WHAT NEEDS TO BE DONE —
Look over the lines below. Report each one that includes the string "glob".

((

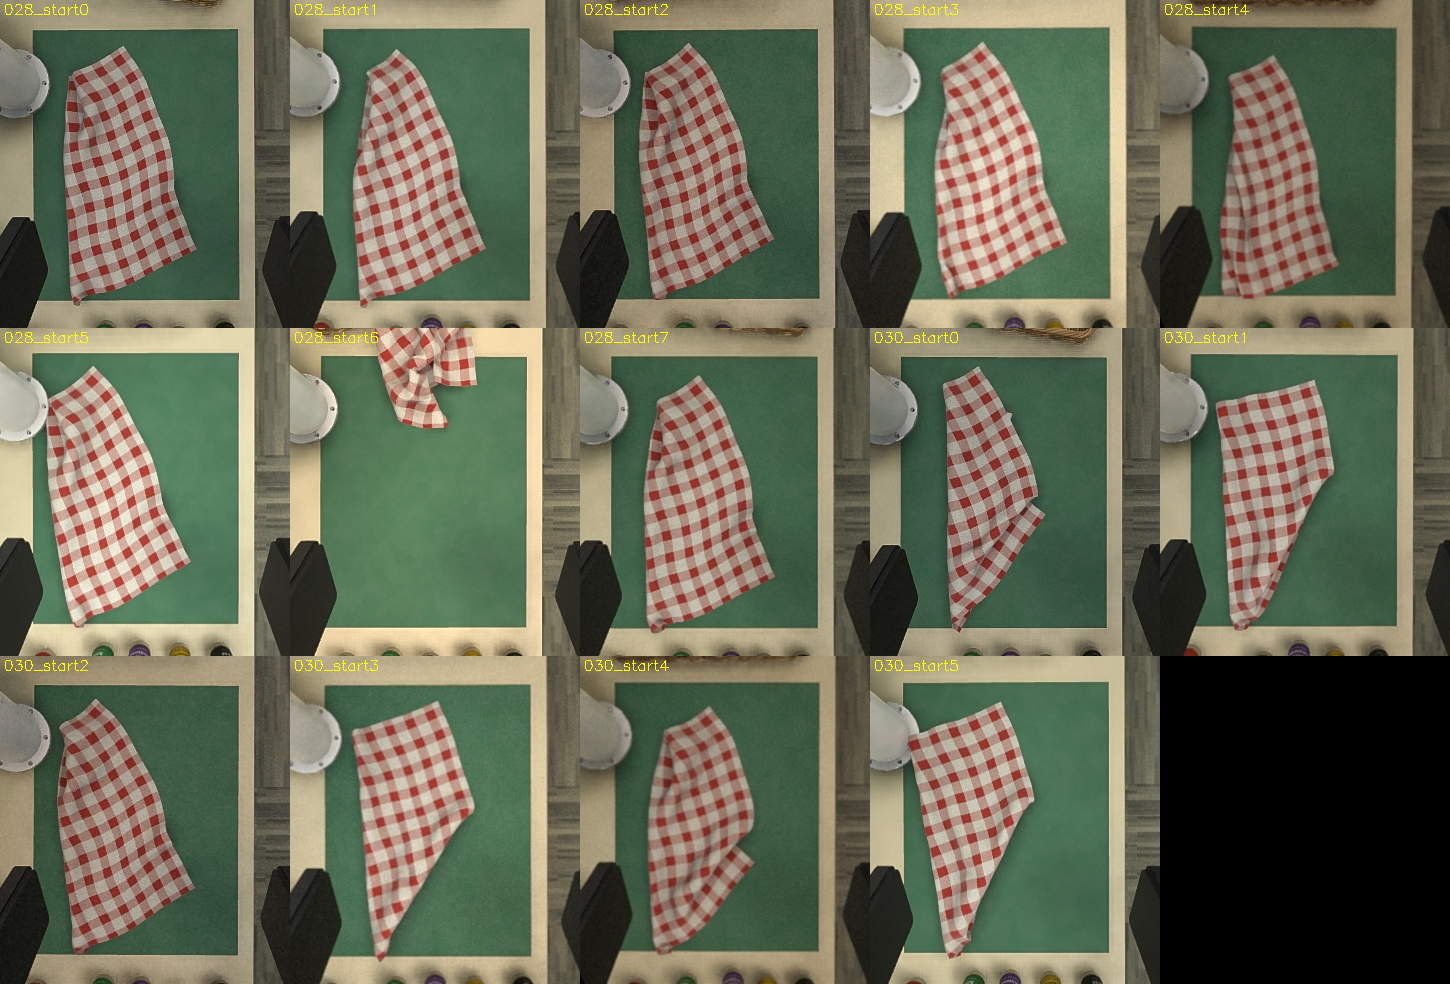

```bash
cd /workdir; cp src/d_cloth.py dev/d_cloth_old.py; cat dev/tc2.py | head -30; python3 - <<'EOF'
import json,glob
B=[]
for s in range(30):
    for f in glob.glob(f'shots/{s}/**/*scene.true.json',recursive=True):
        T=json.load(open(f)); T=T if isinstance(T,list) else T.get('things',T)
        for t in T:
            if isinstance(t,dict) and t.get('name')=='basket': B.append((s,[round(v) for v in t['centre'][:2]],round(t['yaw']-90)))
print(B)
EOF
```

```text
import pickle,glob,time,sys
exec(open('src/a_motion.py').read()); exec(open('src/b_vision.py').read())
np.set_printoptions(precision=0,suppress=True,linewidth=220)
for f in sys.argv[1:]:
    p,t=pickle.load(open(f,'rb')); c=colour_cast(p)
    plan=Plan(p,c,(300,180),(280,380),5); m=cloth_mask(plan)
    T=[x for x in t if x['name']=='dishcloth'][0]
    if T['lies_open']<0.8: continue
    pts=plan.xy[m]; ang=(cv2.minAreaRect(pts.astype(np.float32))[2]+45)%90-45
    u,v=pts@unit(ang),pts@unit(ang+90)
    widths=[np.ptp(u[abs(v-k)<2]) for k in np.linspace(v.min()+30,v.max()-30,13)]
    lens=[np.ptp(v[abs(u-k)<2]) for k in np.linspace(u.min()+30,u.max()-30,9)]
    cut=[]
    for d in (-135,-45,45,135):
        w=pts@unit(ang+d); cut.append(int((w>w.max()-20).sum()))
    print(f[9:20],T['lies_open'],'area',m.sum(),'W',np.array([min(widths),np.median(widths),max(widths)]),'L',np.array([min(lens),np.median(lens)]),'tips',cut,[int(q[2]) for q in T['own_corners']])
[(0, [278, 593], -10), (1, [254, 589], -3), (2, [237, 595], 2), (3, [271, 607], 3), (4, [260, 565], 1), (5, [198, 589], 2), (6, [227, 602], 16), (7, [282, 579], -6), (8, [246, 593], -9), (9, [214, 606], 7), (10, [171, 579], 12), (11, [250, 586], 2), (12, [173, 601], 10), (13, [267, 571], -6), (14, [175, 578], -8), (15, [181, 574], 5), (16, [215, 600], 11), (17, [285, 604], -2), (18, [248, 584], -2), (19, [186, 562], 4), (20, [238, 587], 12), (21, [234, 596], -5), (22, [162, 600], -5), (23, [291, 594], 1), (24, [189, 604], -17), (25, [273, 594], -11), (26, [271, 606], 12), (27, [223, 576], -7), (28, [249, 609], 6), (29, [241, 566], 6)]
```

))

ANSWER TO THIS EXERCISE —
import json,glob
    for f in glob.glob(f'shots/{s}/**/*scene.true.json',recursive=True):
import pickle,glob,time,sys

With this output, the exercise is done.